An event is just a delegate. The delegate itselft can only be accessed from inside the class. From the outside, only add and remove functionality for the event is possible to you can only do this:

myAlarm.Alarm+=new AlarmEventHandler(callPolice);
// or
myAlarm.Alarm-=new AlarmEventHandler(callPolice);

But from the inside of the class, Alarm is just a delegate of type AlarmEventHandler so you can do what your code shows:

        AlarmEventHandler handler = Alarm;
        if (handler != null)
        {
            // Invokes the delegates.
            handler(this, e);
        }


A function which takes a base-class as (non reference) parameter can be converted to a delegate that takes a derived class as parameter. This is because the function that takes base can be safely substituted where-ever a function that takes a derived class is used.
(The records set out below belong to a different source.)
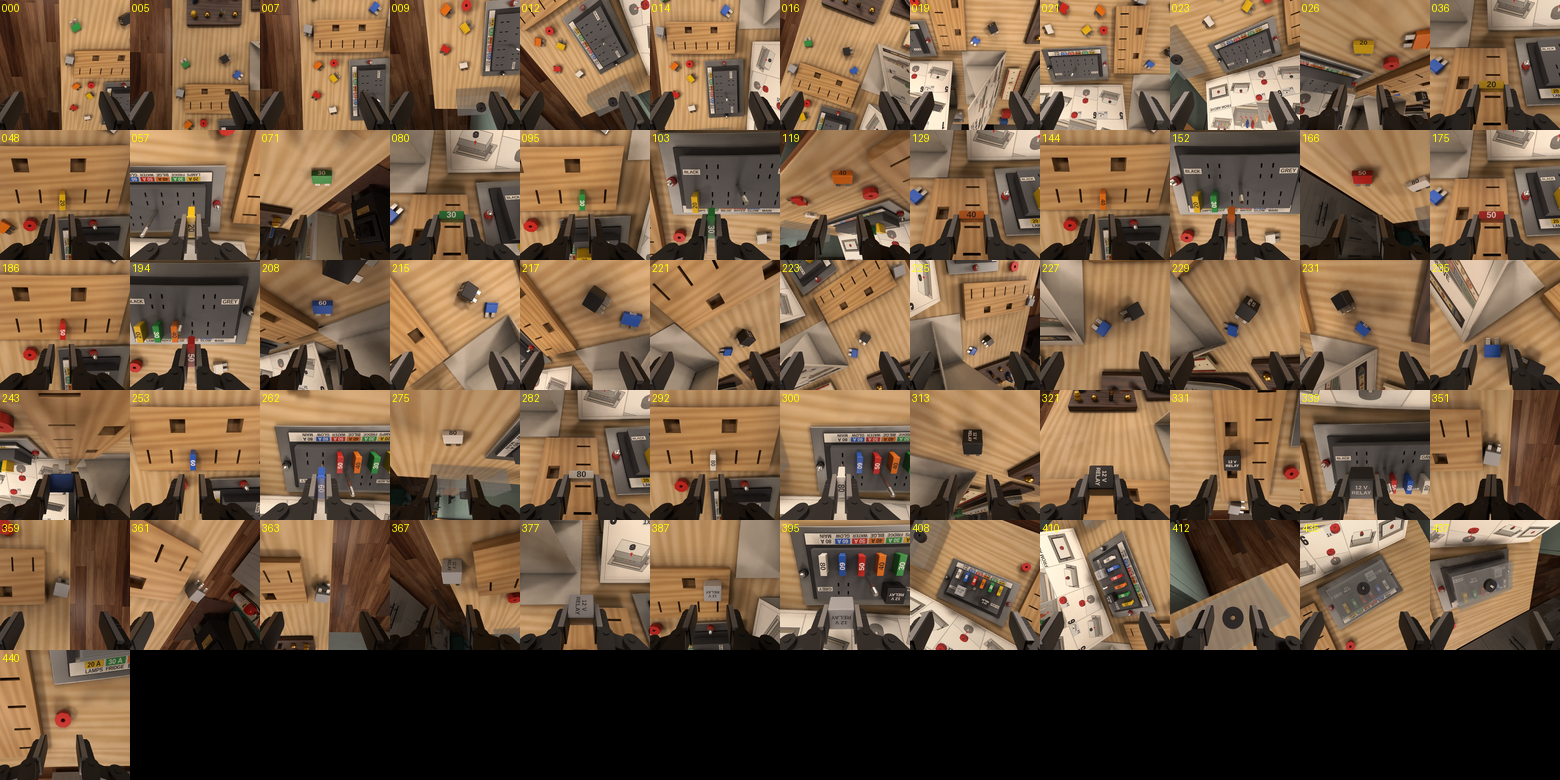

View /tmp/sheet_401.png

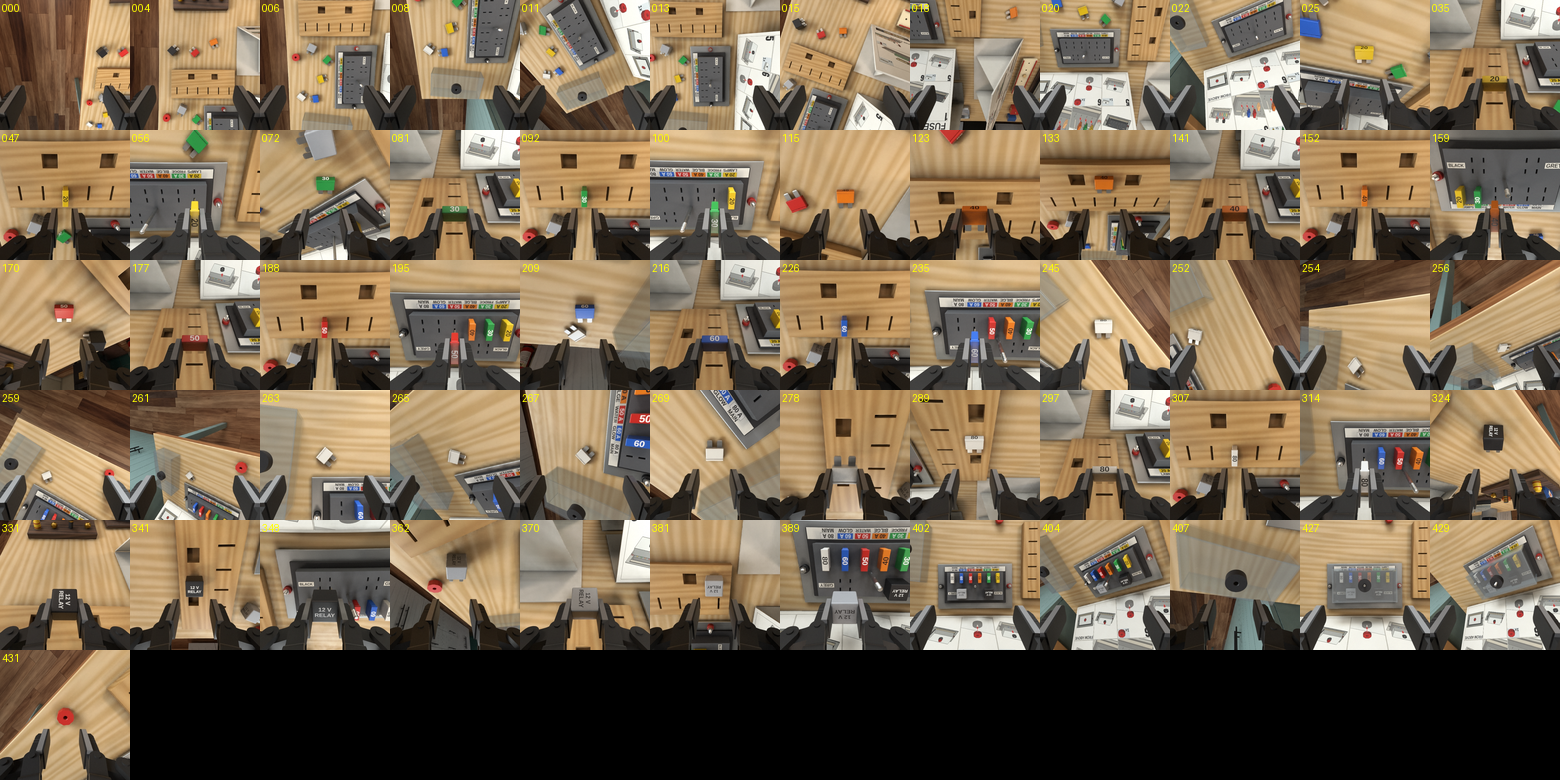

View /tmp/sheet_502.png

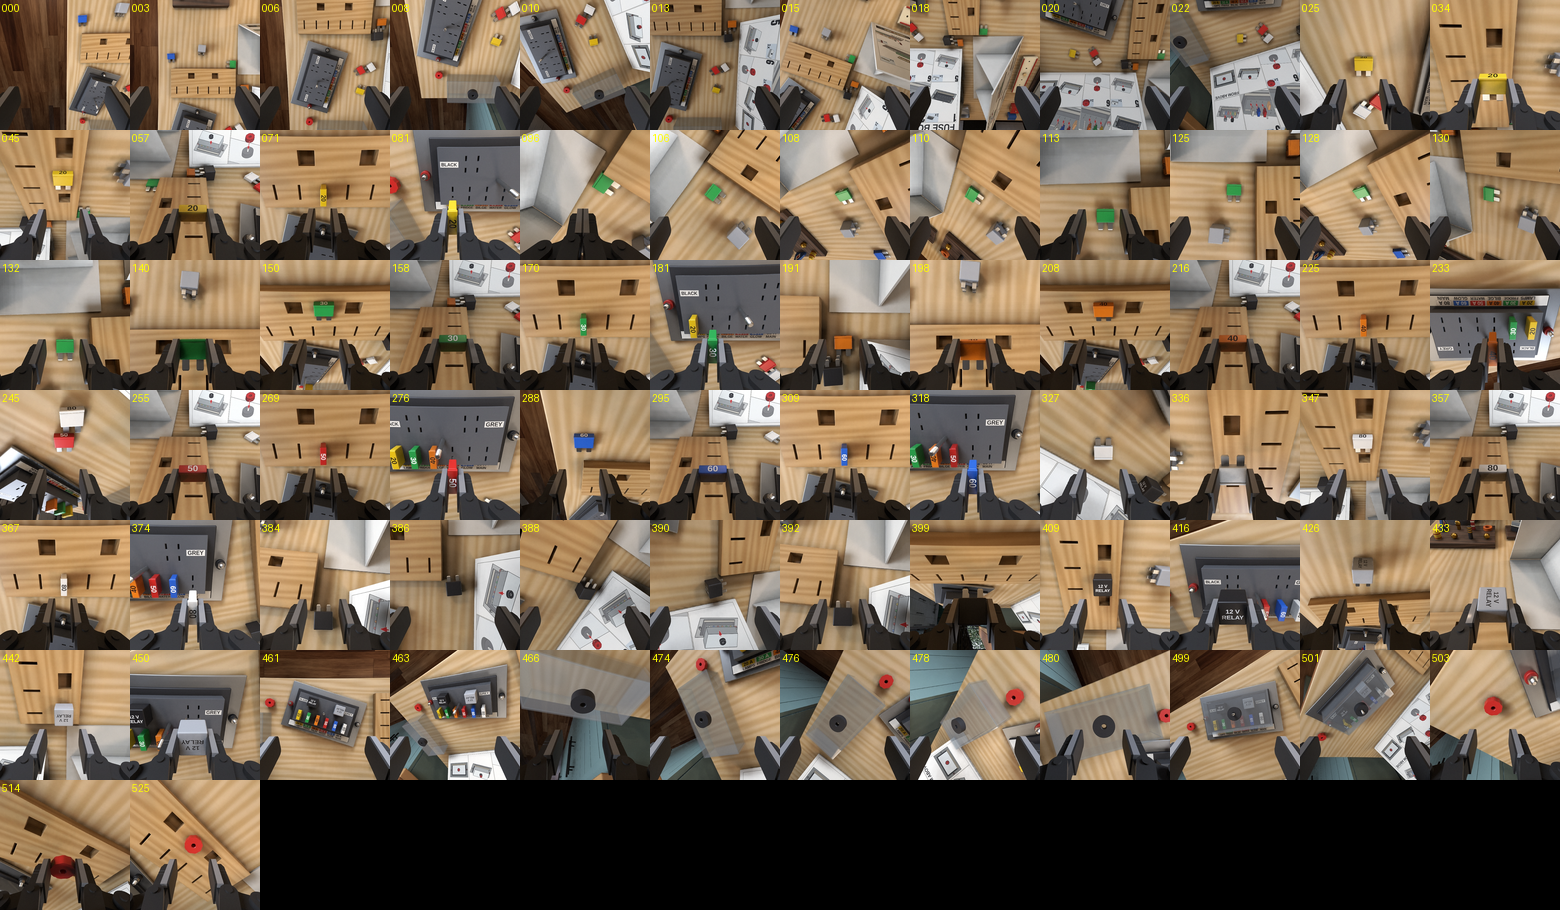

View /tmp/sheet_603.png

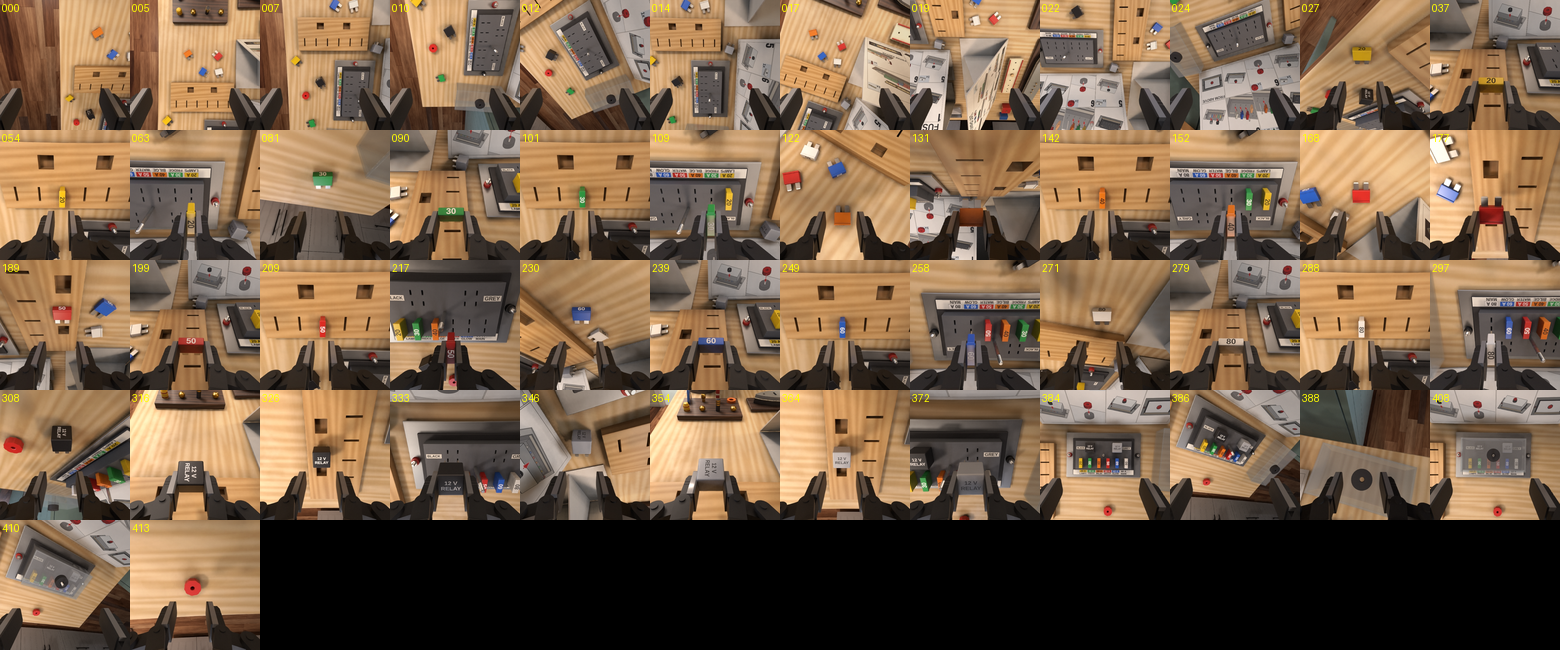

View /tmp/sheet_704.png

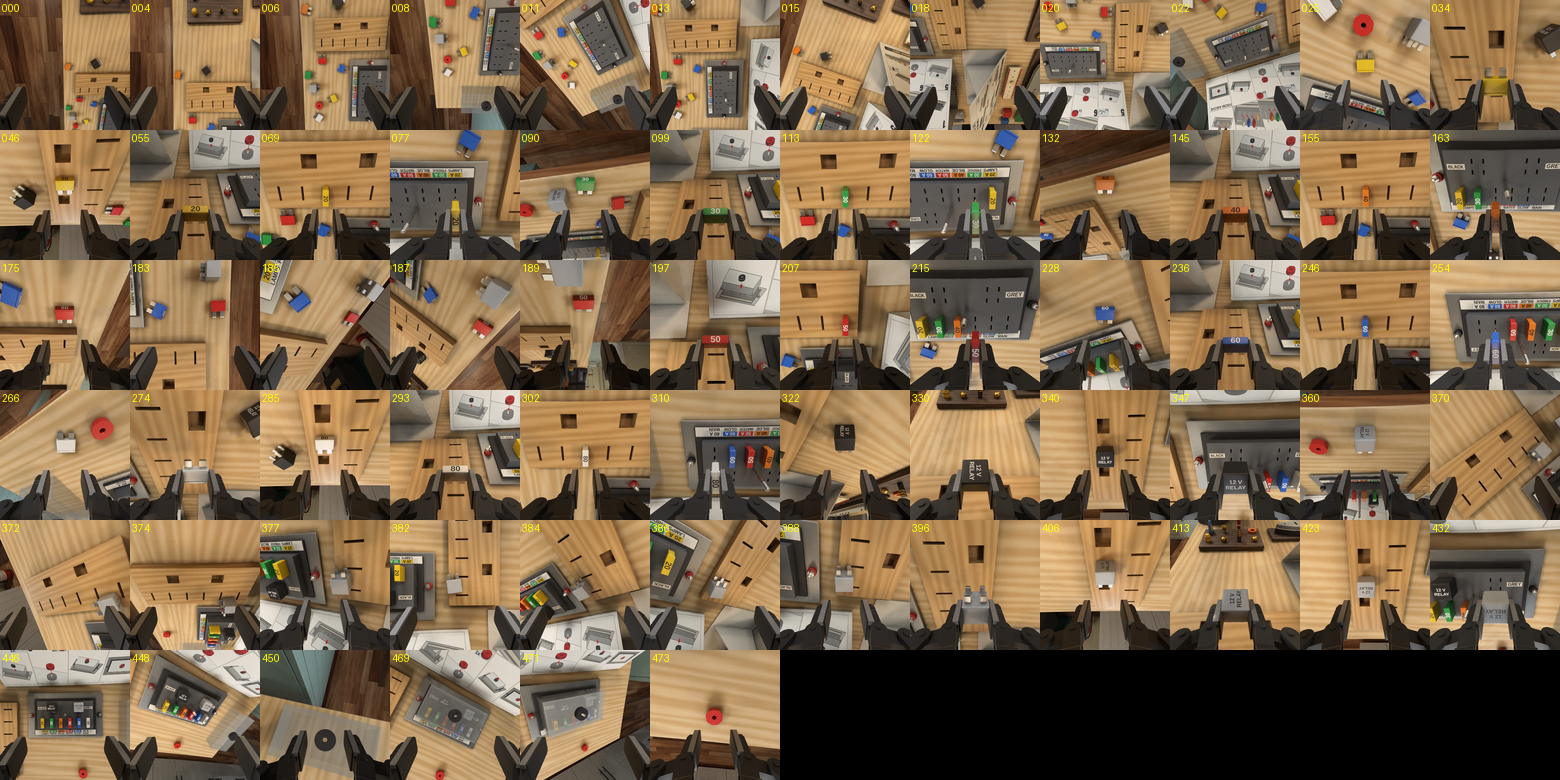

void TakesObject(object o)
{
...
}

Action<string> myAction=TakesObject;

You can call myAction only by passing in a string. And since every string is an object the contract for TakesObject is fulfilled.

In your case is works because every AlarmEventArgs is an EventArgs too. So the contract requirements of your eventhandler are less strict than the contract guarantees of the delegate type used by the event.

This is called co- and contra-variance. You have co-variance in return-types, and contra variance in parameters.